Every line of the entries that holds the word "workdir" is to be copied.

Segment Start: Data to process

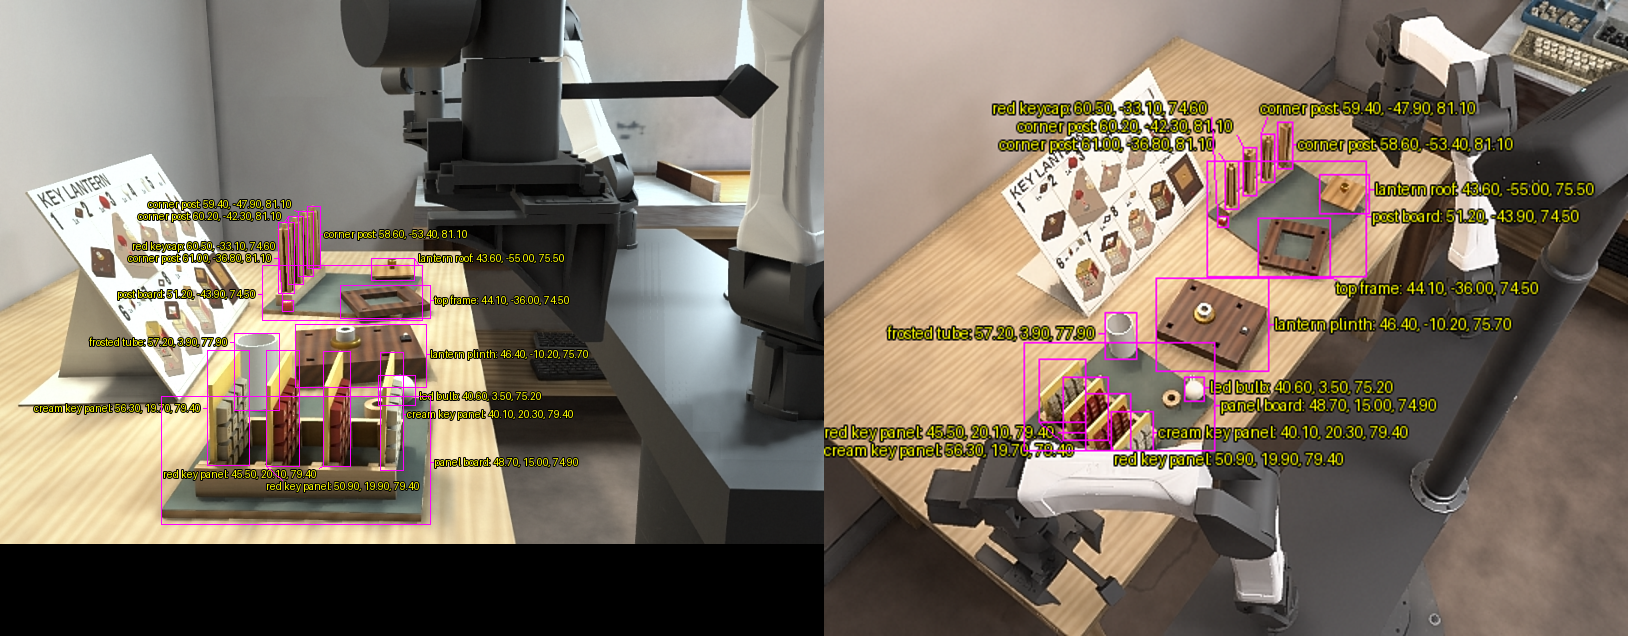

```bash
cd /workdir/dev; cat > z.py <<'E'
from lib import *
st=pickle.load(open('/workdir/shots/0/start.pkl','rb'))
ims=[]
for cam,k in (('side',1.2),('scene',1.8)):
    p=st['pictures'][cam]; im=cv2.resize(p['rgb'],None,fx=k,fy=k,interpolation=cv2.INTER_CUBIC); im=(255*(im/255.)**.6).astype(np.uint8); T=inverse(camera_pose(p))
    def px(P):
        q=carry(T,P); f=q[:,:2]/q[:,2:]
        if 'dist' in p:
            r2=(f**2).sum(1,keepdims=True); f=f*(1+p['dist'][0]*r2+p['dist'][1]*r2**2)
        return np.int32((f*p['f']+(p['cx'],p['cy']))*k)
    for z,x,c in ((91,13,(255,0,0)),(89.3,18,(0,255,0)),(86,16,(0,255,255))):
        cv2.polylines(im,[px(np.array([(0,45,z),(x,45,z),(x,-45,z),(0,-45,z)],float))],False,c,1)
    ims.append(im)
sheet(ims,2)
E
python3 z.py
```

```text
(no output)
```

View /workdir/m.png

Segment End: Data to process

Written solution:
cd /workdir/dev; cat > z.py <<'E'
st=pickle.load(open('/workdir/shots/0/start.pkl','rb'))
View /workdir/m.png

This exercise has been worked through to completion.